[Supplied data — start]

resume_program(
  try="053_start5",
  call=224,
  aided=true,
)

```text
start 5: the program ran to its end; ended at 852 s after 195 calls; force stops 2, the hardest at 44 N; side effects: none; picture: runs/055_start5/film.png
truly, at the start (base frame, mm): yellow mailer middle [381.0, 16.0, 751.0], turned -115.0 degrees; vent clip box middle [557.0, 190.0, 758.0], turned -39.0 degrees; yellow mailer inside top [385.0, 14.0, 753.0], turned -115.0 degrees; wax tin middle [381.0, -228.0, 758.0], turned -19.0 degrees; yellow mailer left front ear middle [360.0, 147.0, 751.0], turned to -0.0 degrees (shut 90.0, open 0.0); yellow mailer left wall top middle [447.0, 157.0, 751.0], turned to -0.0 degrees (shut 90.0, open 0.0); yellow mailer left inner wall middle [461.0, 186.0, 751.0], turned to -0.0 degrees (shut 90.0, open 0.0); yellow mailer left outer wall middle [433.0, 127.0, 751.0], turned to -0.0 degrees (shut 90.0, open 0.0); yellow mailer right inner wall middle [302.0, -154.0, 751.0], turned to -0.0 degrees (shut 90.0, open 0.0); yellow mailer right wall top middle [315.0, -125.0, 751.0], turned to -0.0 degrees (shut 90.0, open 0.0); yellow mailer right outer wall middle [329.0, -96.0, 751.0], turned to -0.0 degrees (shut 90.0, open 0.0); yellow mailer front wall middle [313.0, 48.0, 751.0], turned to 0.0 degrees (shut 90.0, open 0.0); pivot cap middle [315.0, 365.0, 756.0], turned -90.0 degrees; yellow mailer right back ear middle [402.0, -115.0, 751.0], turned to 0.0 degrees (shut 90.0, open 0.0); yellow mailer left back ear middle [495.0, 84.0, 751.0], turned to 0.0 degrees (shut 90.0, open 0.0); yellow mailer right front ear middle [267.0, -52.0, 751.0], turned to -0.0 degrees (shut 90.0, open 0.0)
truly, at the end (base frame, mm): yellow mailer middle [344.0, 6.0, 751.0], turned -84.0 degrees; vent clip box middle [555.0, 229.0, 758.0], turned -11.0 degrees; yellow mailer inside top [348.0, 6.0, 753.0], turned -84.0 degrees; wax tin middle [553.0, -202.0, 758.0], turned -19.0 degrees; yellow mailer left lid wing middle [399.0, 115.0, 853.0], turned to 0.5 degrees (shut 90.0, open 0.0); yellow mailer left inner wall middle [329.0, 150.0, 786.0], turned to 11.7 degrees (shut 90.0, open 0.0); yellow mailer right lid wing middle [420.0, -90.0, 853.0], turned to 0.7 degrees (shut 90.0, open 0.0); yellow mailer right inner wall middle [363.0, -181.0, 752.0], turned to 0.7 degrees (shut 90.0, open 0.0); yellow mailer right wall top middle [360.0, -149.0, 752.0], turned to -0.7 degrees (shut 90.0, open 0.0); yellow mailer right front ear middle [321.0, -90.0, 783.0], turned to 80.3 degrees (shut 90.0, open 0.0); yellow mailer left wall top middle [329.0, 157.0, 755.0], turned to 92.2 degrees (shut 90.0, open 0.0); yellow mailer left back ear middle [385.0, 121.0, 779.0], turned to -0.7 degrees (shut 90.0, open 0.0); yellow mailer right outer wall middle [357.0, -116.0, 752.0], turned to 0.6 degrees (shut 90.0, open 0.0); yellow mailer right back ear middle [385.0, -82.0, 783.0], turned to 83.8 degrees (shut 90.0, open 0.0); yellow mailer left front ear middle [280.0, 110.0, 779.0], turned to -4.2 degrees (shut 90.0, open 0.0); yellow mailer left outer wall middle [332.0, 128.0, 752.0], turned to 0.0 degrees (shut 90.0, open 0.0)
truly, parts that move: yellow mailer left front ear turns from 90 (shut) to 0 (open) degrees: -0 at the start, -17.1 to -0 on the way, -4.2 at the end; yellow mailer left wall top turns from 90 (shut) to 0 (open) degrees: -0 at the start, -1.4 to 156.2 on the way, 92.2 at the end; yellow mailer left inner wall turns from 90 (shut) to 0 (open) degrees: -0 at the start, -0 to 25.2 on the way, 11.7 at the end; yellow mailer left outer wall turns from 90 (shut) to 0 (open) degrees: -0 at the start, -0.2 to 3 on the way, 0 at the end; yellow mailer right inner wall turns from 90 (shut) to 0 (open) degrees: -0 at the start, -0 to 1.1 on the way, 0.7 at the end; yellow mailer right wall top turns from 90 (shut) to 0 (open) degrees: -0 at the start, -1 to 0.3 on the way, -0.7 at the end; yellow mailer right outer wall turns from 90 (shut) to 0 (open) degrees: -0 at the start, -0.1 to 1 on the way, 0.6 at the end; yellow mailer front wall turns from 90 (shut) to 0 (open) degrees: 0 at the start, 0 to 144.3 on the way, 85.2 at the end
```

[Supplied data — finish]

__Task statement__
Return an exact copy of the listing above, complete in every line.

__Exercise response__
resume_program(
  try="053_start5",
  call=224,
  aided=true,
)

```text
start 5: the program ran to its end; ended at 852 s after 195 calls; force stops 2, the hardest at 44 N; side effects: none; picture: runs/055_start5/film.png
truly, at the start (base frame, mm): yellow mailer middle [381.0, 16.0, 751.0], turned -115.0 degrees; vent clip box middle [557.0, 190.0, 758.0], turned -39.0 degrees; yellow mailer inside top [385.0, 14.0, 753.0], turned -115.0 degrees; wax tin middle [381.0, -228.0, 758.0], turned -19.0 degrees; yellow mailer left front ear middle [360.0, 147.0, 751.0], turned to -0.0 degrees (shut 90.0, open 0.0); yellow mailer left wall top middle [447.0, 157.0, 751.0], turned to -0.0 degrees (shut 90.0, open 0.0); yellow mailer left inner wall middle [461.0, 186.0, 751.0], turned to -0.0 degrees (shut 90.0, open 0.0); yellow mailer left outer wall middle [433.0, 127.0, 751.0], turned to -0.0 degrees (shut 90.0, open 0.0); yellow mailer right inner wall middle [302.0, -154.0, 751.0], turned to -0.0 degrees (shut 90.0, open 0.0); yellow mailer right wall top middle [315.0, -125.0, 751.0], turned to -0.0 degrees (shut 90.0, open 0.0); yellow mailer right outer wall middle [329.0, -96.0, 751.0], turned to -0.0 degrees (shut 90.0, open 0.0); yellow mailer front wall middle [313.0, 48.0, 751.0], turned to 0.0 degrees (shut 90.0, open 0.0); pivot cap middle [315.0, 365.0, 756.0], turned -90.0 degrees; yellow mailer right back ear middle [402.0, -115.0, 751.0], turned to 0.0 degrees (shut 90.0, open 0.0); yellow mailer left back ear middle [495.0, 84.0, 751.0], turned to 0.0 degrees (shut 90.0, open 0.0); yellow mailer right front ear middle [267.0, -52.0, 751.0], turned to -0.0 degrees (shut 90.0, open 0.0)
truly, at the end (base frame, mm): yellow mailer middle [344.0, 6.0, 751.0], turned -84.0 degrees; vent clip box middle [555.0, 229.0, 758.0], turned -11.0 degrees; yellow mailer inside top [348.0, 6.0, 753.0], turned -84.0 degrees; wax tin middle [553.0, -202.0, 758.0], turned -19.0 degrees; yellow mailer left lid wing middle [399.0, 115.0, 853.0], turned to 0.5 degrees (shut 90.0, open 0.0); yellow mailer left inner wall middle [329.0, 150.0, 786.0], turned to 11.7 degrees (shut 90.0, open 0.0); yellow mailer right lid wing middle [420.0, -90.0, 853.0], turned to 0.7 degrees (shut 90.0, open 0.0); yellow mailer right inner wall middle [363.0, -181.0, 752.0], turned to 0.7 degrees (shut 90.0, open 0.0); yellow mailer right wall top middle [360.0, -149.0, 752.0], turned to -0.7 degrees (shut 90.0, open 0.0); yellow mailer right front ear middle [321.0, -90.0, 783.0], turned to 80.3 degrees (shut 90.0, open 0.0); yellow mailer left wall top middle [329.0, 157.0, 755.0], turned to 92.2 degrees (shut 90.0, open 0.0); yellow mailer left back ear middle [385.0, 121.0, 779.0], turned to -0.7 degrees (shut 90.0, open 0.0); yellow mailer right outer wall middle [357.0, -116.0, 752.0], turned to 0.6 degrees (shut 90.0, open 0.0); yellow mailer right back ear middle [385.0, -82.0, 783.0], turned to 83.8 degrees (shut 90.0, open 0.0); yellow mailer left front ear middle [280.0, 110.0, 779.0], turned to -4.2 degrees (shut 90.0, open 0.0); yellow mailer left outer wall middle [332.0, 128.0, 752.0], turned to 0.0 degrees (shut 90.0, open 0.0)
truly, parts that move: yellow mailer left front ear turns from 90 (shut) to 0 (open) degrees: -0 at the start, -17.1 to -0 on the way, -4.2 at the end; yellow mailer left wall top turns from 90 (shut) to 0 (open) degrees: -0 at the start, -1.4 to 156.2 on the way, 92.2 at the end; yellow mailer left inner wall turns from 90 (shut) to 0 (open) degrees: -0 at the start, -0 to 25.2 on the way, 11.7 at the end; yellow mailer left outer wall turns from 90 (shut) to 0 (open) degrees: -0 at the start, -0.2 to 3 on the way, 0 at the end; yellow mailer right inner wall turns from 90 (shut) to 0 (open) degrees: -0 at the start, -0 to 1.1 on the way, 0.7 at the end; yellow mailer right wall top turns from 90 (shut) to 0 (open) degrees: -0 at the start, -1 to 0.3 on the way, -0.7 at the end; yellow mailer right outer wall turns from 90 (shut) to 0 (open) degrees: -0 at the start, -0.1 to 1 on the way, 0.6 at the end; yellow mailer front wall turns from 90 (shut) to 0 (open) degrees: 0 at the start, 0 to 144.3 on the way, 85.2 at the end
```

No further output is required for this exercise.